EOQ / (Q,r) policy:
Suppose you are playing the Littlefield Game and you forecast that the daily demand rate stabilizes after day 120 at a mean value of 11 units per day with a standard deviation of 3.5 units per day. Each customer demand unit consists of (is made from) 60 kits of material. The cost per kit is 10$ and so the unit cost is 600 $/unit. The effective annual interest rate for carrying inventory is 10%; and the company operates for 350 working days each year. The fixed order cost is 1000 $/order. The lead time for delivery of kit replenishment orders placed with the supplier is 4 days. Item inventory replenishment is automatically controlled using a computer program that follows a (Q,r) policy. [Caveat note: The data above may or may not correspond to the data in your actual Littlefield game play.]
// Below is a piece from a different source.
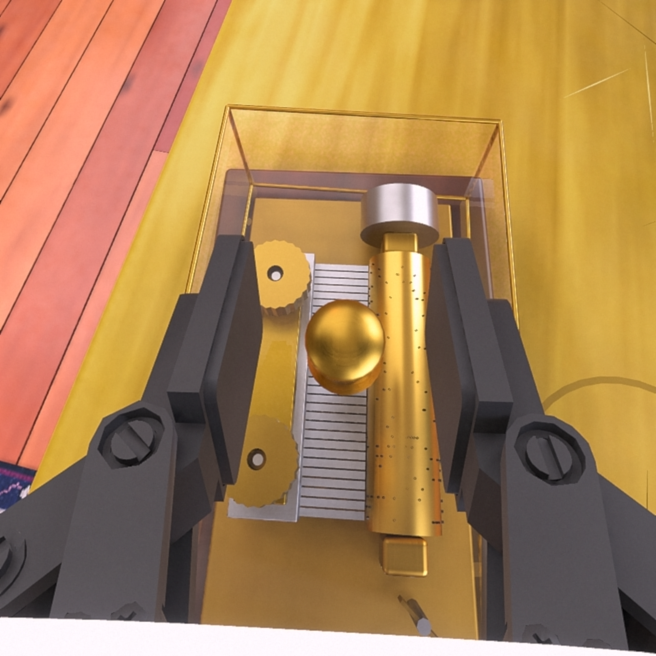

A) Calculate a good value for the order quantity Q and a good Power-of-Two reorder interval in days corresponding to your Q (clearly show the approach you used to pick your Power-of-two reorder interval). By what percentage does the power-of-two reorder interval increase relevant annual fixed order and inventory cycle-stock holding costs, relative to the optimal [economic] reorder interval?
B) Calculate a good reorder point, r, corresponding to a target in-stock service level probability or critical ratio of 90%. How much cost does the demand uncertainty add to your relevant annual inventory cost (due to the safety stock)? Why is it worth adding these costs?
C) Ceteris paribus (all else remaining equal), how much does your relevant annual cost increase if you doubled your order quantity? Ceteris paribus, how much does your relevant annual cost increase if you doubled your reorder point?